Physical hallucinations began
Eusebio poured out two glasses of water, added a measure of red wine and some lemon juice to each, and then stirred in the kykeon. The atmosphere was hushed and reverent. All three felt the tremendous import of what they were about to do. Each had a different appreciation of the dangers: Rafael, with his memories of addiction and withdrawal, hated the necessity of giving himself, ever again, to a mind-altering substance. Monica feared the sacrifice of her rationality to unknown forces, but more than that, she admitted to herself, she feared the unknown. Eusebio, as the oldest present, felt a heavy responsibility for these young voyagers whom he was helping to send into terra incognita. All three dreaded the knock on the door and the uncertain future of the hunted.
After Monica and Rafael had drunk, Eusebio turned the lights out and left them, though they knew he would not go far away. They relaxed on the sofa with their feet up. Rafael held Monica’s hand for a while, then they disengaged as each seemed to be entering his or her own encapsulated fantasy.

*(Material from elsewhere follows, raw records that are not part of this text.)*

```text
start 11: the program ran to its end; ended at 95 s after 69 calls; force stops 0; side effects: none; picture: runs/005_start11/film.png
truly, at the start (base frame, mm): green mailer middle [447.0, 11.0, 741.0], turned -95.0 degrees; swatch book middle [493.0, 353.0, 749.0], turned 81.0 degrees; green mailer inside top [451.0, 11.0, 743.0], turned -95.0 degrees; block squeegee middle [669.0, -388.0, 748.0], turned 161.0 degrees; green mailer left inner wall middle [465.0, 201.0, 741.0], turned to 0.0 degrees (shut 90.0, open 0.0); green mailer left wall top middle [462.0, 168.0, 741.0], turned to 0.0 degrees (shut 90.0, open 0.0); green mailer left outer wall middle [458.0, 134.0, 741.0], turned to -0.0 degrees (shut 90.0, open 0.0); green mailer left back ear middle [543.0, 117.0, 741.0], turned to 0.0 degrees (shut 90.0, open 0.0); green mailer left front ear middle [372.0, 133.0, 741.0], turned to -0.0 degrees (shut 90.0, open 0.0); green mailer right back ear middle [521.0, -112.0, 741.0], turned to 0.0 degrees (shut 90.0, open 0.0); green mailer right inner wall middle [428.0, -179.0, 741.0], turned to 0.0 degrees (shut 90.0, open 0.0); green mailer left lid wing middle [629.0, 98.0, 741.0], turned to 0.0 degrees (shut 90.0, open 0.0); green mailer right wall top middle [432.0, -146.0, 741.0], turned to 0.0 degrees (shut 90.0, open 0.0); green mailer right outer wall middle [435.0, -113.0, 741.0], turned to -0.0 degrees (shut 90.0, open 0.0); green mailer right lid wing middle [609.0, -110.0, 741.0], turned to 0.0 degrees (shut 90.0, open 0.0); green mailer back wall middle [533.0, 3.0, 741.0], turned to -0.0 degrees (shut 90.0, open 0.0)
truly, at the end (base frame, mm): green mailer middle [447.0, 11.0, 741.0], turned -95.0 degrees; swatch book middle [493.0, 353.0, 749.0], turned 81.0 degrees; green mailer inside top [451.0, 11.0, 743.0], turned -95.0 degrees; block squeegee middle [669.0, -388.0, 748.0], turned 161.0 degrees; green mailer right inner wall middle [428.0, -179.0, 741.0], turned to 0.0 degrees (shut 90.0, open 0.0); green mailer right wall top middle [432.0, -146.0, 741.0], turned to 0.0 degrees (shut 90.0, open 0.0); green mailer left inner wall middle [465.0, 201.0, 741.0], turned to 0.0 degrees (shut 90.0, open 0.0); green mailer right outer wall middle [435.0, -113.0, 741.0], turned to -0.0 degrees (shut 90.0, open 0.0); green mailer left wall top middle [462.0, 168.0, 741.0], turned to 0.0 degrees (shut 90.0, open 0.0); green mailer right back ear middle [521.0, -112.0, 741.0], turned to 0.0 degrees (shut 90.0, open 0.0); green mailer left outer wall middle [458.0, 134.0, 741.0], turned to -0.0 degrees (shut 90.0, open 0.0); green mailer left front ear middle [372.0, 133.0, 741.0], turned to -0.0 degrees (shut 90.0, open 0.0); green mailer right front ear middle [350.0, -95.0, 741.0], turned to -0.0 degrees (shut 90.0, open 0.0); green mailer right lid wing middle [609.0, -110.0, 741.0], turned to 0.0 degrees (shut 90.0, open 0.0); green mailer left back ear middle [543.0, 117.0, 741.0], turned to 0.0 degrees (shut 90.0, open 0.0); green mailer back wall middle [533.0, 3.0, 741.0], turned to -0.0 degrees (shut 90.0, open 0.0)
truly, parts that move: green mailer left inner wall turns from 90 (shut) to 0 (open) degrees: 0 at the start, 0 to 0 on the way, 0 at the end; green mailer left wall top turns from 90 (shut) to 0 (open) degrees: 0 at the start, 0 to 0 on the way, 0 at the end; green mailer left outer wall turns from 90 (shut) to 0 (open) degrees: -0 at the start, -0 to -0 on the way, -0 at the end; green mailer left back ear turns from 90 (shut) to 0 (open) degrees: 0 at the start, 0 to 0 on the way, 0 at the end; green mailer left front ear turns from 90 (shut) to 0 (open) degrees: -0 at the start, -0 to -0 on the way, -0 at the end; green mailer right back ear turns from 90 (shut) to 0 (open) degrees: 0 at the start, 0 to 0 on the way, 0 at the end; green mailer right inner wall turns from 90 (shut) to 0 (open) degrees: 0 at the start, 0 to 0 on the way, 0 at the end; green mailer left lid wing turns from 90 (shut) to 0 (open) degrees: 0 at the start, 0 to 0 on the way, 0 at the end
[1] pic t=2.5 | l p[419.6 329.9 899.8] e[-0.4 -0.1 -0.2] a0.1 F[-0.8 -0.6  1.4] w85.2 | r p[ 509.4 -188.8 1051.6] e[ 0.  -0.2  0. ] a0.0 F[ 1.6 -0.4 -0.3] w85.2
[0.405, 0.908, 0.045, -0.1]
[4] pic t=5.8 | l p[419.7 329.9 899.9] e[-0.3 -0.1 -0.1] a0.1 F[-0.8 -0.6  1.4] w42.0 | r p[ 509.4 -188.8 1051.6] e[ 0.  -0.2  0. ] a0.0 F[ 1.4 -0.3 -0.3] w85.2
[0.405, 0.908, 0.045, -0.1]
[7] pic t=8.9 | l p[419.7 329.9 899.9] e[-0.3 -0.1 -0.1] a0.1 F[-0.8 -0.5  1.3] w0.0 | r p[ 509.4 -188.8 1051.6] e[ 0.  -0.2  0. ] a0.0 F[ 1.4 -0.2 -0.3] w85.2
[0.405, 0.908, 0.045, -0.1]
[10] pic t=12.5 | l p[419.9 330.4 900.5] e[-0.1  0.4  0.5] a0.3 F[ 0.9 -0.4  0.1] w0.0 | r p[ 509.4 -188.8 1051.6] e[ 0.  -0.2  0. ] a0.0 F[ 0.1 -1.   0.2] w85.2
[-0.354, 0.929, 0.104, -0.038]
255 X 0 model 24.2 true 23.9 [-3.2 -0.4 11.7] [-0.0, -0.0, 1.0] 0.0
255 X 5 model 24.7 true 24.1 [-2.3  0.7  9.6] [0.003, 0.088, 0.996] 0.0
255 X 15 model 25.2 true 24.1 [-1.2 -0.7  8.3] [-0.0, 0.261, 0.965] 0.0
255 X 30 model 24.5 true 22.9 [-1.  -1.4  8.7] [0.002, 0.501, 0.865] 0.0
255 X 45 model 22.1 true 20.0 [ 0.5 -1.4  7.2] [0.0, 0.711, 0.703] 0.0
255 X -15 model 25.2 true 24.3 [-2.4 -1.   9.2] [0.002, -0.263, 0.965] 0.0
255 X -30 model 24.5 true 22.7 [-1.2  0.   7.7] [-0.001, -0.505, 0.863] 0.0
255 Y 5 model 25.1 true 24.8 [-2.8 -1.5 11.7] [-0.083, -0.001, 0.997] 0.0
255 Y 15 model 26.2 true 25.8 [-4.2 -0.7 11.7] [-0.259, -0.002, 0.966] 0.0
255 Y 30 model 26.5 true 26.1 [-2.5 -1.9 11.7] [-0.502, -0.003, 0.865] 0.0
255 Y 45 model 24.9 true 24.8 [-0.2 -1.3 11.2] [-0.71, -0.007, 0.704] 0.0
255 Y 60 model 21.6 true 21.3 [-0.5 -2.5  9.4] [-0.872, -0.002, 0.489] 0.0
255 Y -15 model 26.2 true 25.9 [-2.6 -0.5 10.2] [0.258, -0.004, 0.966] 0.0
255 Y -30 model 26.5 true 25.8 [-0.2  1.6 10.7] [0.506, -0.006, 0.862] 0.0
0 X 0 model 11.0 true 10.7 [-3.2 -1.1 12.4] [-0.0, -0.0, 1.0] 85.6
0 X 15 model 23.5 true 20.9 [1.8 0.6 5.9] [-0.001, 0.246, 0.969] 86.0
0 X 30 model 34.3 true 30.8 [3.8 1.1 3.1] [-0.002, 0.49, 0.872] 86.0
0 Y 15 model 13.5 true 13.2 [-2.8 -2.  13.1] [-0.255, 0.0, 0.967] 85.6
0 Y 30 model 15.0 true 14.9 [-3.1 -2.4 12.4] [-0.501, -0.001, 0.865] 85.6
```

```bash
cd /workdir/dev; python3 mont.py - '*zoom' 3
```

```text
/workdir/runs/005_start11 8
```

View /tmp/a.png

Monica had never liked marijuana, for as a lifetime non-smoker it was an agony to her throat and lungs. She had enjoyed a few hashish brownies in her student days, but the more powerful drugs were a closed book to her. For a long time, nothing seemed to be happening, except a gradual calming of her fears.
Her thoughts wandered here and there: to her research, her success at the American Academy, her plans for when she returned to the States. Every now and again she recalled her present situation, acknowledging it almost without interest, then moved back into the chain of associations.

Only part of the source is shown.